Article 2 of ASME Code, Section V, gives the minimum requirements for an RT procedure for pressure vessels.
Shear Wave UT – Applications and Limitations
UT is a very efficient NDE method. A large amount of data for evaluating the integrity and reliability of a vessel can be obtained in a relatively short period of time, without requiring extensive preparation of the vessel or interfering with other work in the area.
Longitudinal wave UT is applicable for determining the remaining wall thickness of a corroded pressure vessel under almost any circumstances, and most UT technicians have the skill and experience to perform these examinations. Longitudinal wave UT will also detect and locate hydrogen blisters, or similar internal flaws. Shear wave UT is very useful for detecting cracks and provides essentially the only method for determining the size (depth) of cracks with sufficient accuracy for making a fitness-for-service analysis to evaluate the integrity and reliability of a vessel.
The greatest limitation on the use of UT for in-service inspections is that the accuracy of the data obtained is highly dependent on the skill and expertise of the technicians performing the examinations. This is especially true for detecting and sizing cracks by shear wave UT. Qualification of procedures and certification of technicians is not sufficient to guarantee acceptable results. Only those vendors should be used that can demonstrate that they have the required skill and expertise to provide accurate data. Samples of various types of cracks that have developed in pressure vessels during service should be saved for future use as “standards” for the qualification of UT procedures and technicians for in-service inspections.

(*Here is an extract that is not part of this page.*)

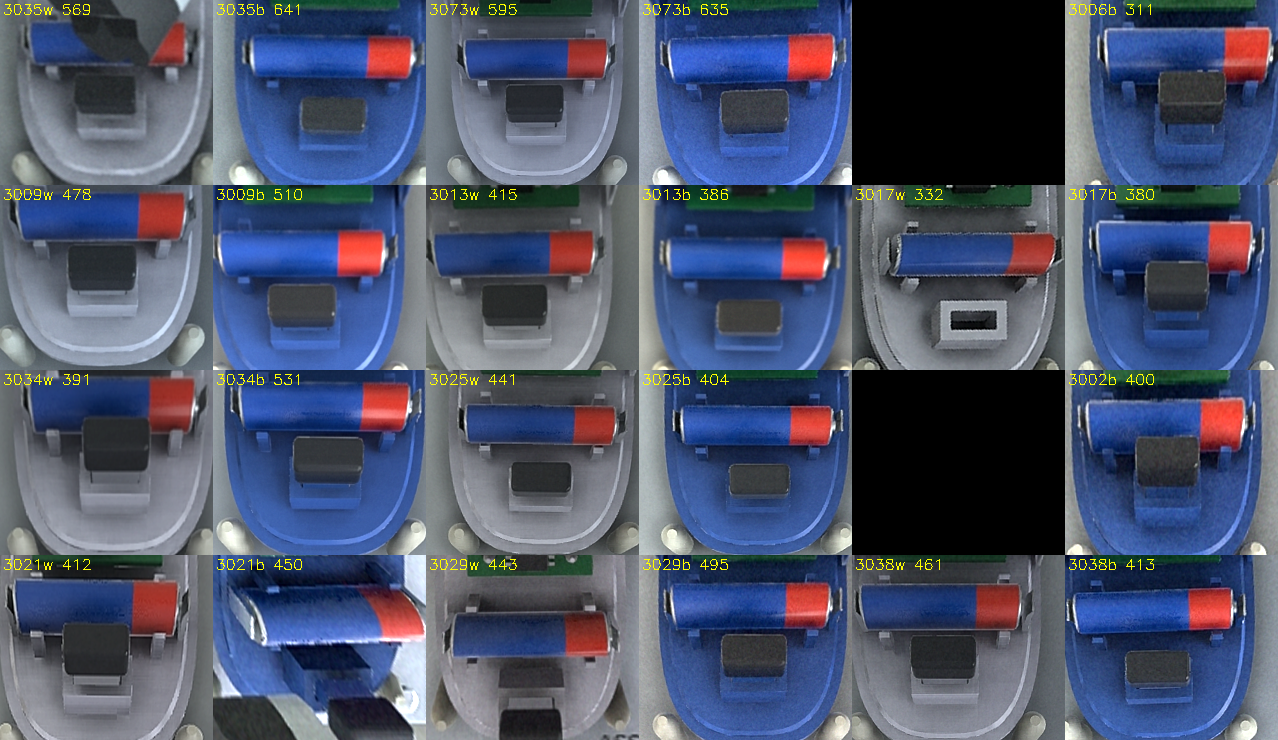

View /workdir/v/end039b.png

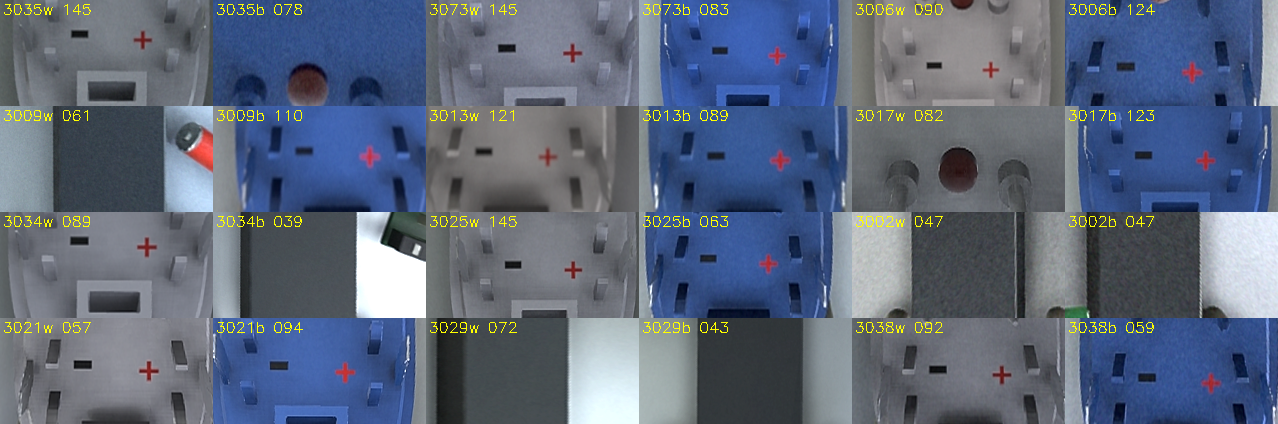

Another limitation on the use of UT for in-service inspection is that it was not used during the construction of most of the vessels that are now operating. Consequently, many indications of flaws detected by UT are very difficult to classify as either innocuous fabrication flaws or more serious indications of deterioration occurring during service. UT procedures are available that can usually distinguish between fabrication flaws and those that have developed during service, but they require highly skilled UT examiners to properly apply. The increasing use of UT during the construction of vessels, as provided for in PVM-MS-4750 and PVM-MS-4749, included in this manual, may eventually alleviate this difficulty.